Aggrediti quasi sette medici su dieci, soprattutto al Sud

Un medico e due infermieri mentre trasportano un malato su una barella.
Un medico e due infermieri mentre trasportano un malato su una barella. (Ansa)

ROMA. – Dal tentativo di strangolamento fino a stupri o vere e proprie spedizioni punitive, ma anche parolacce e insulti. Il 66% dei medici, ovvero quasi 7 su 10, dichiarano di aver subito un’aggressione da parte dei pazienti. Di questi, oltre il 66% è stato aggredito verbalmente, mentre quasi il 34% fisicamente. E’ una sorta di bollettino di guerra quello che emerge da un sondaggio condotto dal sindacato Anaao Assomed.

Le aree più a rischio sono la psichiatria e il pronto soccorso, ma soprattutto il rischio maggiore è nel Mezzogiorno: arriva infatti al 72% nel Sud e nelle Isole il numero di medici che denuncia aggressioni, e sale all’80% tra chi, di loro, lavora nei pronto soccorso. “Il quadro – commenta Costantino Troise, segretario dell’Anaao – è estremamente preoccupante”.

Tante le iniziative per cercare di arginare il fenomeno e, a scendere in campo, è anche la Federazione nazionale degli Ordini dei medici Chirurghi e degli Odontoiatri (Fnomceo), che ha avviato un Tavolo Permanente con i sindacati medici. Nello specifico, secondo l’indagine Anaao condotta da aprile a maggio 2018 su un campione di 1280 iscritti, il 34% delle aggressioni fisiche ha riguardato medici dei reparti di Psichiatria/SERT (il 34%) e il 20% i medici di Pronto soccorso/118, seguono medicina interna (7%), chirurgia generale (4%). Il 23% degli intervistati ha risposto di essere a conoscenza di casi di aggressione da cui è scaturita invalidità permanente o decesso.

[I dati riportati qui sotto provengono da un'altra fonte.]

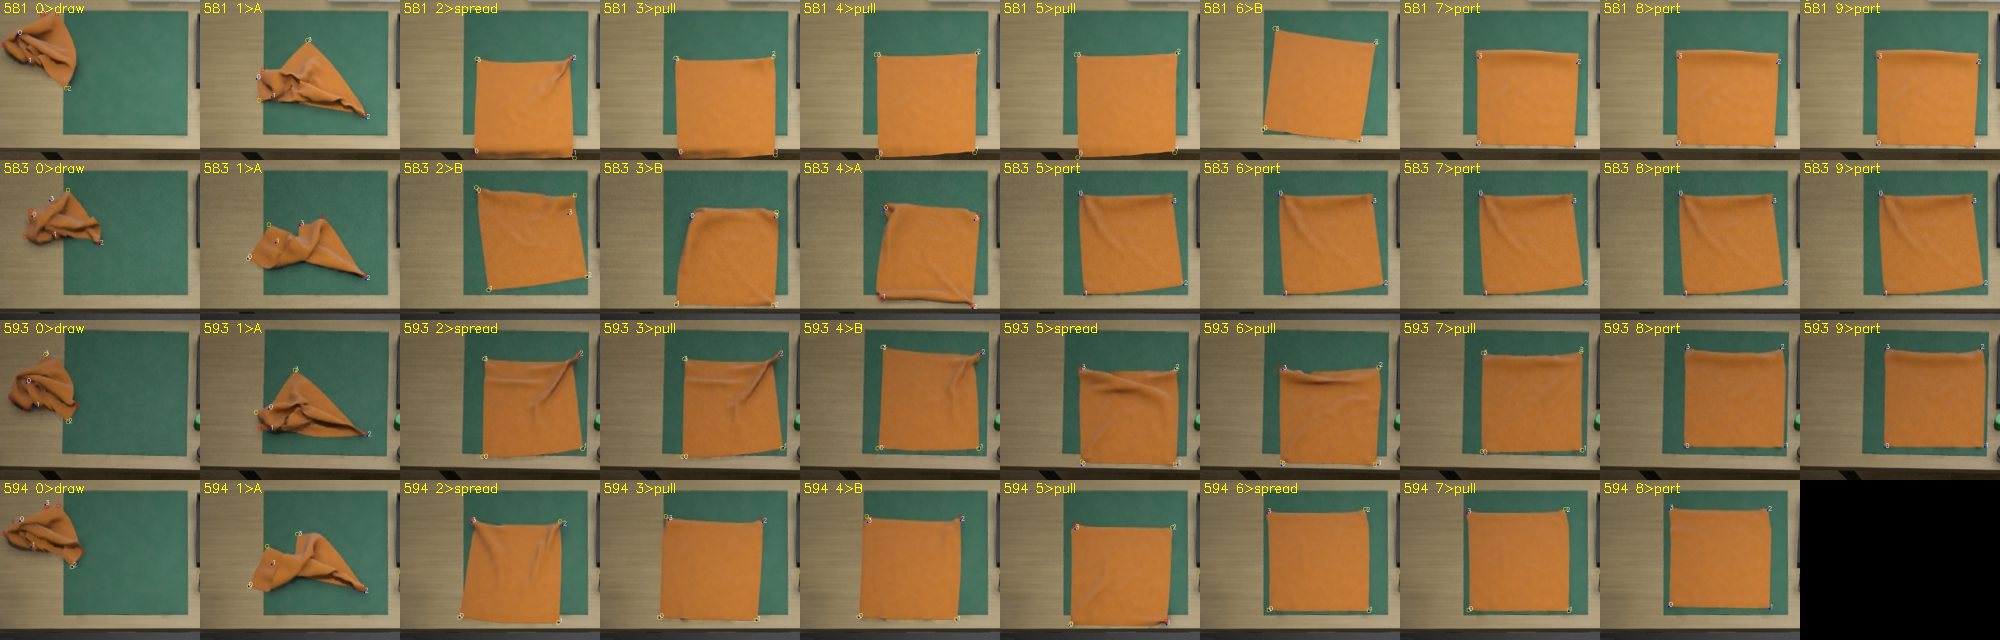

Smarrimento, rabbia e solitudine sono i sentimenti più diffusi in chi ne è vittima. Quanto alle cause, i medici le attribuiscono a fattori socio-culturali per il 37%, al definanziamento del Servizio Sanitario per il 23%, a carenze organizzative per il 20%.

Negli ultimi anni, commenta Troise, “abbiamo assistito a un escalation” e “la frustrazione dei pazienti aumenta laddove ci sono più carenze di personale e posti letto”. La politica ha le sue responsabilità, prosegue, ma “i Direttori Generali sono i primi che debbono farsi garanti della sicurezza dei loro dipendenti”. È necessaria, “maggiore consapevolezza del rischio da parte del management aziendale”.

I medici, conclude, “non possono essere lasciati soli a combattere una guerra di cui sono vittime insieme ai pazienti”. Tra le iniziative messe in campo negli ultimi mesi dagli Ordini provinciali dei Medici c’è il sodalizio di Pordenone “Un alpino per amico”, che vede gli alpini scortare le guardie mediche, ma anche i corsi Ecm organizzati dall’Ordine di Udine, i fischietti dati in dotazione ai medici dell’ospedale di San Donà di Piave, nel Veneziano e i corsi di autodifesa organizzati dagli ordini dei medici di Pavia e di Lecco.

Quello che occorre, però, conclude il presidente della Fnomceo, Filippo Anelli, “è un cambiamento culturale. Per questo abbiamo avviato gli Stati generali della professione medica e odontoiatrica”. Tra le iniziative in cantiere, annuncia la Fnomceo, una raccolta di firme a sostegno di una proposta di legge volta a equiparare le aggressioni contro gli operatori sanitari a quelle contro un pubblico ufficiale, con conseguente aumento delle pene e possibilità di procedere d’ufficio.